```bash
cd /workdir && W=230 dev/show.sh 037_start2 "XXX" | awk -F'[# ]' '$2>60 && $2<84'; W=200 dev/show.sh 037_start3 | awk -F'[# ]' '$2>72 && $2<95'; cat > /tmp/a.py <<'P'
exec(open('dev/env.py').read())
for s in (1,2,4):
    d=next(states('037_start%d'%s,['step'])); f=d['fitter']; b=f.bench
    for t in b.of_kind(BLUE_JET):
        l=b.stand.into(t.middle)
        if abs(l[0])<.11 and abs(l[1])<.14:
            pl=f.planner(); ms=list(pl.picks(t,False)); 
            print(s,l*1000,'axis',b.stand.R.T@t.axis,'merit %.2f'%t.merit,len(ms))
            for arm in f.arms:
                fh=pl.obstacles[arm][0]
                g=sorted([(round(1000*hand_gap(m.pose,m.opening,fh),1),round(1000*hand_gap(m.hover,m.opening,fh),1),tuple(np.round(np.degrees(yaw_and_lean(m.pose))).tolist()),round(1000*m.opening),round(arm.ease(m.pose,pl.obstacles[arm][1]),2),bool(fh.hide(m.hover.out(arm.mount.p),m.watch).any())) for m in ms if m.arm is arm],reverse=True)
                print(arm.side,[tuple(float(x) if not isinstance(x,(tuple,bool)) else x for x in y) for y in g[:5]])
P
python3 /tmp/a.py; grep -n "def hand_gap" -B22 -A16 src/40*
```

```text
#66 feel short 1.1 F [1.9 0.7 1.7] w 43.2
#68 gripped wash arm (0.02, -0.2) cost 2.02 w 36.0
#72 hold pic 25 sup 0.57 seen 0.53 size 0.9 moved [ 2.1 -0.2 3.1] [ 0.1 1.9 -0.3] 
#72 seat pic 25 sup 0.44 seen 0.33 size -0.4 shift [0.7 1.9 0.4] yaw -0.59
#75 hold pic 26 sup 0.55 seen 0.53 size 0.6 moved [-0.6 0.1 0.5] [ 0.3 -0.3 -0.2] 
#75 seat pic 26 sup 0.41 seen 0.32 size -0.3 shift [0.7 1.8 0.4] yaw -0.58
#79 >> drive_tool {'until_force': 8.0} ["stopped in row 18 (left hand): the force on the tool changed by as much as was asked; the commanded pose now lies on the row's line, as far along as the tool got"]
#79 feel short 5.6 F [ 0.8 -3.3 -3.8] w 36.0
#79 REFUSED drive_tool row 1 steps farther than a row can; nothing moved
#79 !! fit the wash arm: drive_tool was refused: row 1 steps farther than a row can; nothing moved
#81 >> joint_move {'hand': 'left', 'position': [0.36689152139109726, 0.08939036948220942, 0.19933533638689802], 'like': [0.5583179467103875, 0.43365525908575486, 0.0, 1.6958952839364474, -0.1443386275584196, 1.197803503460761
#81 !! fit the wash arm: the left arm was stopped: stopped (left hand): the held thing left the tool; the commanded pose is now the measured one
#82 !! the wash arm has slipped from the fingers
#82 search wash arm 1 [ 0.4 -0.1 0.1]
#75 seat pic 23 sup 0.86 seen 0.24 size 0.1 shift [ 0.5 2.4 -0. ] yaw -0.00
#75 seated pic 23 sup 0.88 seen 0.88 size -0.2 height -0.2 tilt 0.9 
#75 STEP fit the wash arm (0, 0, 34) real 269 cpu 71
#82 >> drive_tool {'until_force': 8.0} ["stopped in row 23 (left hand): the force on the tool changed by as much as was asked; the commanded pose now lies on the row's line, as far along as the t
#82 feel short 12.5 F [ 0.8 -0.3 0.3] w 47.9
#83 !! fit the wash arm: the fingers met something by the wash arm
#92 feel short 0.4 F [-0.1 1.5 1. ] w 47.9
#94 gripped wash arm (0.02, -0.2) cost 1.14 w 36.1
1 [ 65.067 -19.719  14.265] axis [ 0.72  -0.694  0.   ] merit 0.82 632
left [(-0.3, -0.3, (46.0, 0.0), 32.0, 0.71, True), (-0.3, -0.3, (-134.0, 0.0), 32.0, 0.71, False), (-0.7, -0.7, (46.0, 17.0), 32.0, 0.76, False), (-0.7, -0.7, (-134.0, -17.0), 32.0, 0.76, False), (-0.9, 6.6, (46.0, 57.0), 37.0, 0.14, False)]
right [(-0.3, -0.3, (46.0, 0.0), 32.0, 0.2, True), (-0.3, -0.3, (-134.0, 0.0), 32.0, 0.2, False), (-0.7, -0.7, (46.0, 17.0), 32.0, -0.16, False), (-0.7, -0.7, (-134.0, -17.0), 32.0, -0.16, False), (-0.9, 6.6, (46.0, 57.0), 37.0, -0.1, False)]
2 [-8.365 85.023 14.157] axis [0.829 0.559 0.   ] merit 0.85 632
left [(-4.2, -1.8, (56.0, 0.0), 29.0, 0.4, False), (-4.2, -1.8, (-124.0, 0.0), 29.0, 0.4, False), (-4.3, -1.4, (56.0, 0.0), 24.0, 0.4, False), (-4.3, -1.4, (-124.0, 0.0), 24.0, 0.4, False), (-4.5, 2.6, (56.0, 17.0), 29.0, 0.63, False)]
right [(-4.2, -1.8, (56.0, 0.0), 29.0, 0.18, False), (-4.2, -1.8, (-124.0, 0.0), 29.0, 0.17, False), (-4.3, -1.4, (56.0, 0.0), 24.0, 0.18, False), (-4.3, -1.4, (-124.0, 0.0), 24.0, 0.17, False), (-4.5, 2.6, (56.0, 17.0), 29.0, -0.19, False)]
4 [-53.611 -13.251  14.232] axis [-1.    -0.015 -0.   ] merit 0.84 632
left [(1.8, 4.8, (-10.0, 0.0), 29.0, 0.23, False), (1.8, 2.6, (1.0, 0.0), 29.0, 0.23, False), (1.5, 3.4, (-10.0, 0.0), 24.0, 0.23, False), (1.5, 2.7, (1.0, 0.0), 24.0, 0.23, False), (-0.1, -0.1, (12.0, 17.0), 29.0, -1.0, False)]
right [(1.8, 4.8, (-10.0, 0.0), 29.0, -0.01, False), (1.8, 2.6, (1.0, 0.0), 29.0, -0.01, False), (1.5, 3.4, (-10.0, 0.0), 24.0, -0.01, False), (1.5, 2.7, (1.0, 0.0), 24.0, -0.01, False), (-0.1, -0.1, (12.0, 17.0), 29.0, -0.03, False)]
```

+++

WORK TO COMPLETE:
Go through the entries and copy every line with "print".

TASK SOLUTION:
            print(s,l*1000,'axis',b.stand.R.T@t.axis,'merit %.2f'%t.merit,len(ms))
                print(arm.side,[tuple(float(x) if not isinstance(x,(tuple,bool)) else x for x in y) for y in g[:5]])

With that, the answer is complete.